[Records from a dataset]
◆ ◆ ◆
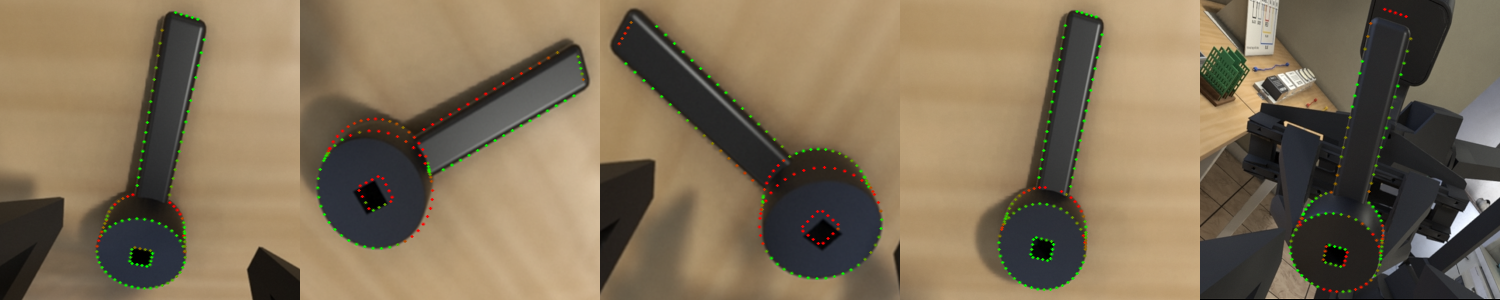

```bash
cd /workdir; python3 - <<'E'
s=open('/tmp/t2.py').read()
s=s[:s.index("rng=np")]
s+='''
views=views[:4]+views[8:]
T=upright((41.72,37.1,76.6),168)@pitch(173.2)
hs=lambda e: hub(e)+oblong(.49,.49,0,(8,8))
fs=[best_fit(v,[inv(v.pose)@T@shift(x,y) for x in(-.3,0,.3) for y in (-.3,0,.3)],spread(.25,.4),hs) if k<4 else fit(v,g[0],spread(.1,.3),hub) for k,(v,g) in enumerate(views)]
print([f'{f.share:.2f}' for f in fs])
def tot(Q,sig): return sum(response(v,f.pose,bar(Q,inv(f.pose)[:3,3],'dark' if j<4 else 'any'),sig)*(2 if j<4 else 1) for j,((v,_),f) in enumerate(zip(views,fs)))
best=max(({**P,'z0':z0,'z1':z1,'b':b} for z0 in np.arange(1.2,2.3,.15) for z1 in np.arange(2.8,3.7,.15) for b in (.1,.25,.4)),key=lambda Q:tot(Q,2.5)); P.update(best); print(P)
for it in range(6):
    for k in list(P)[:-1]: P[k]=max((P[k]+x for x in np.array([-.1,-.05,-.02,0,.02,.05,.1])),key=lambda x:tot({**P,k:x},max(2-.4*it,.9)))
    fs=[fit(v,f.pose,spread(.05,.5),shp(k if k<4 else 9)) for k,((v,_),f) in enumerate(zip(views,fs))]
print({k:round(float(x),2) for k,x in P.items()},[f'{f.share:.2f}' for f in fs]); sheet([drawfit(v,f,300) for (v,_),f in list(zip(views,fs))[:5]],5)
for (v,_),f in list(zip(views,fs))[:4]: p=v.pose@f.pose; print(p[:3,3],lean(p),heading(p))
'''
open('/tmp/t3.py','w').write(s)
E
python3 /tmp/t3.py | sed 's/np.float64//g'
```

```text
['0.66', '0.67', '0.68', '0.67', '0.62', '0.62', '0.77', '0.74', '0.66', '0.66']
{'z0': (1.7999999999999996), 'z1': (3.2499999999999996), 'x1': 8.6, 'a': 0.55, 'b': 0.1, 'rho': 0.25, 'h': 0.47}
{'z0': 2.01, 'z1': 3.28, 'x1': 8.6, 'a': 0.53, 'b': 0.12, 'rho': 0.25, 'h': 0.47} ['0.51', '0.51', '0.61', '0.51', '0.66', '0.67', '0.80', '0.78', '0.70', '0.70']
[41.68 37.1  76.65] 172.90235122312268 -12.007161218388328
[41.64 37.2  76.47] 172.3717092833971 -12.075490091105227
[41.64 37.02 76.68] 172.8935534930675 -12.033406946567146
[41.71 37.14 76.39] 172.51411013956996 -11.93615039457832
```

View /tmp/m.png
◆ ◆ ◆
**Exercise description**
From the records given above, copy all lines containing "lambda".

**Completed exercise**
hs=lambda e: hub(e)+oblong(.49,.49,0,(8,8))
best=max(({**P,'z0':z0,'z1':z1,'b':b} for z0 in np.arange(1.2,2.3,.15) for z1 in np.arange(2.8,3.7,.15) for b in (.1,.25,.4)),key=lambda Q:tot(Q,2.5)); P.update(best); print(P)
    for k in list(P)[:-1]: P[k]=max((P[k]+x for x in np.array([-.1,-.05,-.02,0,.02,.05,.1])),key=lambda x:tot({**P,k:x},max(2-.4*it,.9)))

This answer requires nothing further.